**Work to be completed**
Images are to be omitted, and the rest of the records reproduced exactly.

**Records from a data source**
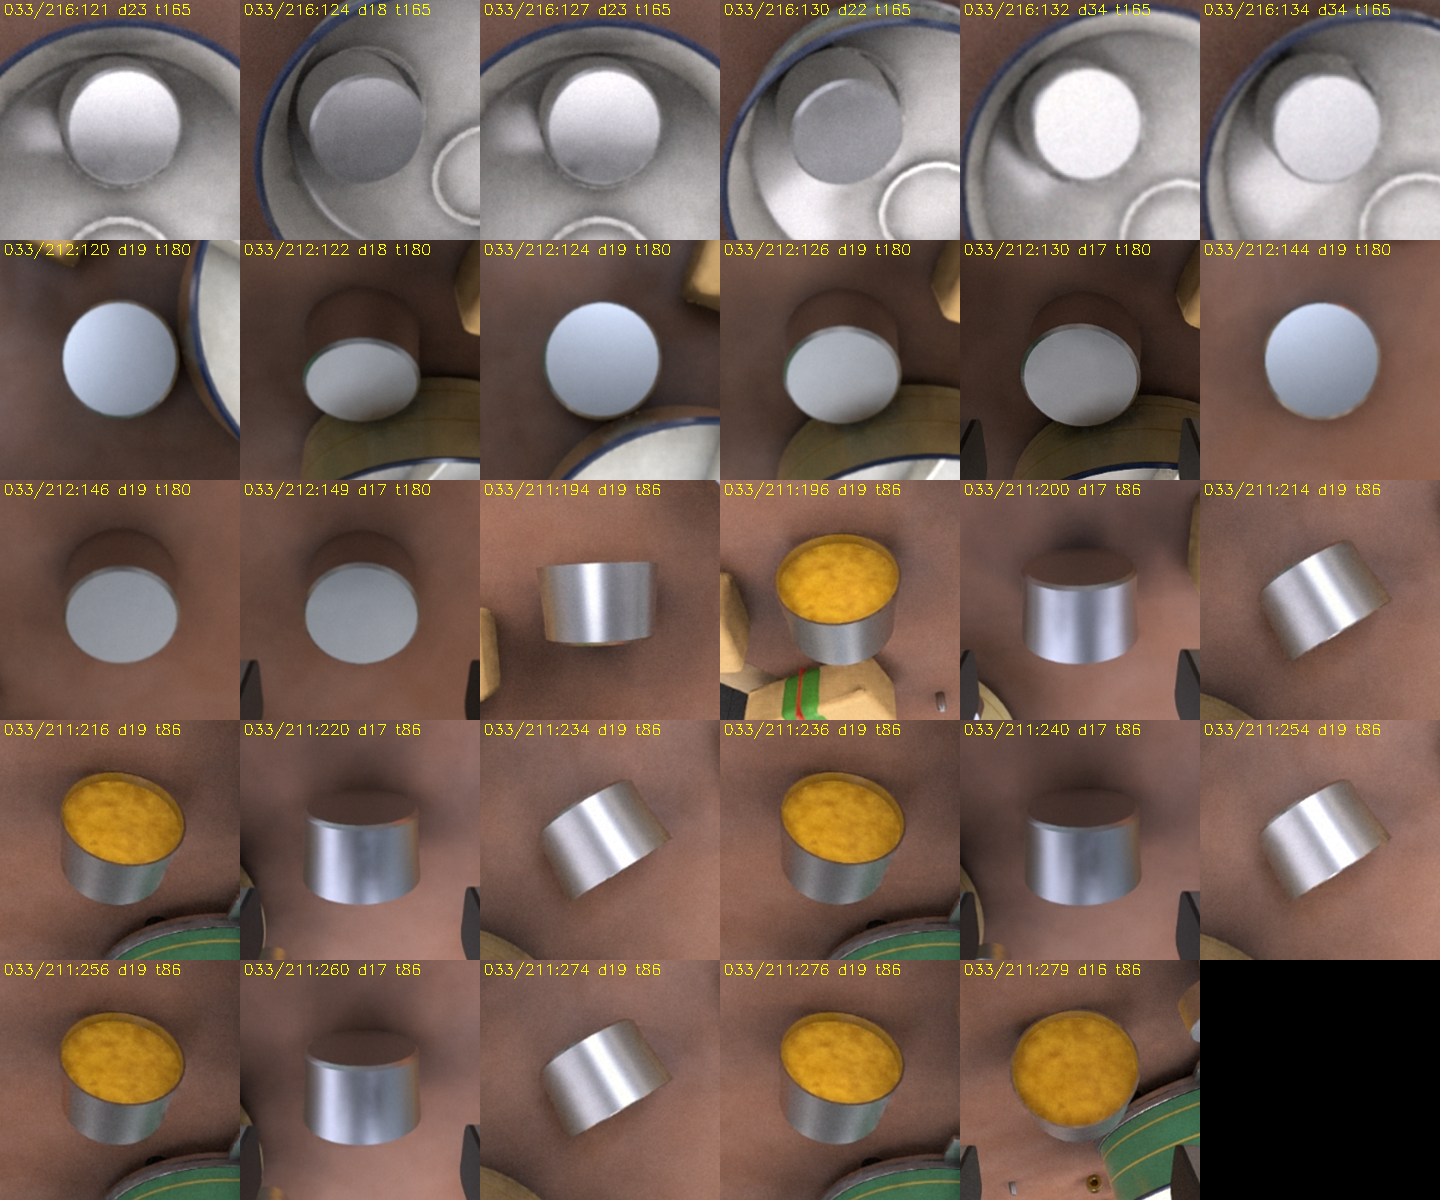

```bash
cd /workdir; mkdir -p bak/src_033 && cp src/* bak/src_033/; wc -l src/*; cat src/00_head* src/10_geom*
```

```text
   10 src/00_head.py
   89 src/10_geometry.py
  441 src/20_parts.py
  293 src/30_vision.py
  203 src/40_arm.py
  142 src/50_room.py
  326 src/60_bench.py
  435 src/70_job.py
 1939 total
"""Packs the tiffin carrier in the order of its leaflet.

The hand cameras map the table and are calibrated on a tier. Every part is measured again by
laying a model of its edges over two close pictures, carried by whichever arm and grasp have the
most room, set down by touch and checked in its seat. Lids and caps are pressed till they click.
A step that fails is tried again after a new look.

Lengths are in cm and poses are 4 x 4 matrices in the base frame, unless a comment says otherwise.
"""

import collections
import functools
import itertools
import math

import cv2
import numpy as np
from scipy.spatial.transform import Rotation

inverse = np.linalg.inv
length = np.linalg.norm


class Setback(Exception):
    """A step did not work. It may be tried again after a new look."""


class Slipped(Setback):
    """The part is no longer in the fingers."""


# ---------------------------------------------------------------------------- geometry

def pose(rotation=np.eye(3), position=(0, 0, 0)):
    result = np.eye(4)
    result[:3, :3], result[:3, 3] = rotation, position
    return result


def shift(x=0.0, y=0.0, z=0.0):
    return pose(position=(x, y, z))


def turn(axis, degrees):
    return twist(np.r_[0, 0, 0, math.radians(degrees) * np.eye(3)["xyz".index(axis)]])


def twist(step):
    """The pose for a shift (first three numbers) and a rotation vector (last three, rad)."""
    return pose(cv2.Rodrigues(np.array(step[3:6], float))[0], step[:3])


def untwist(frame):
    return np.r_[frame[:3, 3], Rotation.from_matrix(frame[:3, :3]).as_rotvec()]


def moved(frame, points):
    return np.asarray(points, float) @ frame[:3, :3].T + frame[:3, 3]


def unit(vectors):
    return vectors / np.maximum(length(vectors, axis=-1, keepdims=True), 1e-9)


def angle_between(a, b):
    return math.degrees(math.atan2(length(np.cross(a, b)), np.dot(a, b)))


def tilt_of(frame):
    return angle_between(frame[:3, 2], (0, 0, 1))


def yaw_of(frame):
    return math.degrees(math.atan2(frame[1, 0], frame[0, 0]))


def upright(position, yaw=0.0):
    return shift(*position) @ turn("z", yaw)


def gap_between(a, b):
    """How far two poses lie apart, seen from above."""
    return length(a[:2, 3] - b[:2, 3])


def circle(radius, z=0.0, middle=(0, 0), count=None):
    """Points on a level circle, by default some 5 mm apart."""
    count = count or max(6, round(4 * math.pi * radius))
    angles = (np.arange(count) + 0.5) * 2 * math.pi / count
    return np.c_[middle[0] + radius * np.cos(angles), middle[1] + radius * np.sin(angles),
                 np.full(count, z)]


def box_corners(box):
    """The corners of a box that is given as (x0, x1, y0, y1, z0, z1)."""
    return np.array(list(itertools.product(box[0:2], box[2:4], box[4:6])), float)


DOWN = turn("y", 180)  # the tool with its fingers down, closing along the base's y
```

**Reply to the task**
```bash
cd /workdir; mkdir -p bak/src_033 && cp src/* bak/src_033/; wc -l src/*; cat src/00_head* src/10_geom*
```

```text
   10 src/00_head.py
   89 src/10_geometry.py
  441 src/20_parts.py
  293 src/30_vision.py
  203 src/40_arm.py
  142 src/50_room.py
  326 src/60_bench.py
  435 src/70_job.py
 1939 total
"""Packs the tiffin carrier in the order of its leaflet.

The hand cameras map the table and are calibrated on a tier. Every part is measured again by
laying a model of its edges over two close pictures, carried by whichever arm and grasp have the
most room, set down by touch and checked in its seat. Lids and caps are pressed till they click.
A step that fails is tried again after a new look.

Lengths are in cm and poses are 4 x 4 matrices in the base frame, unless a comment says otherwise.
"""

import collections
import functools
import itertools
import math

import cv2
import numpy as np
from scipy.spatial.transform import Rotation

inverse = np.linalg.inv
length = np.linalg.norm


class Setback(Exception):
    """A step did not work. It may be tried again after a new look."""


class Slipped(Setback):
    """The part is no longer in the fingers."""


# ---------------------------------------------------------------------------- geometry

def pose(rotation=np.eye(3), position=(0, 0, 0)):
    result = np.eye(4)
    result[:3, :3], result[:3, 3] = rotation, position
    return result


def shift(x=0.0, y=0.0, z=0.0):
    return pose(position=(x, y, z))


def turn(axis, degrees):
    return twist(np.r_[0, 0, 0, math.radians(degrees) * np.eye(3)["xyz".index(axis)]])


def twist(step):
    """The pose for a shift (first three numbers) and a rotation vector (last three, rad)."""
    return pose(cv2.Rodrigues(np.array(step[3:6], float))[0], step[:3])


def untwist(frame):
    return np.r_[frame[:3, 3], Rotation.from_matrix(frame[:3, :3]).as_rotvec()]


def moved(frame, points):
    return np.asarray(points, float) @ frame[:3, :3].T + frame[:3, 3]


def unit(vectors):
    return vectors / np.maximum(length(vectors, axis=-1, keepdims=True), 1e-9)


def angle_between(a, b):
    return math.degrees(math.atan2(length(np.cross(a, b)), np.dot(a, b)))


def tilt_of(frame):
    return angle_between(frame[:3, 2], (0, 0, 1))


def yaw_of(frame):
    return math.degrees(math.atan2(frame[1, 0], frame[0, 0]))


def upright(position, yaw=0.0):
    return shift(*position) @ turn("z", yaw)


def gap_between(a, b):
    """How far two poses lie apart, seen from above."""
    return length(a[:2, 3] - b[:2, 3])


def circle(radius, z=0.0, middle=(0, 0), count=None):
    """Points on a level circle, by default some 5 mm apart."""
    count = count or max(6, round(4 * math.pi * radius))
    angles = (np.arange(count) + 0.5) * 2 * math.pi / count
    return np.c_[middle[0] + radius * np.cos(angles), middle[1] + radius * np.sin(angles),
                 np.full(count, z)]


def box_corners(box):
    """The corners of a box that is given as (x0, x1, y0, y1, z0, z1)."""
    return np.array(list(itertools.product(box[0:2], box[2:4], box[4:6])), float)


DOWN = turn("y", 180)  # the tool with its fingers down, closing along the base's y
```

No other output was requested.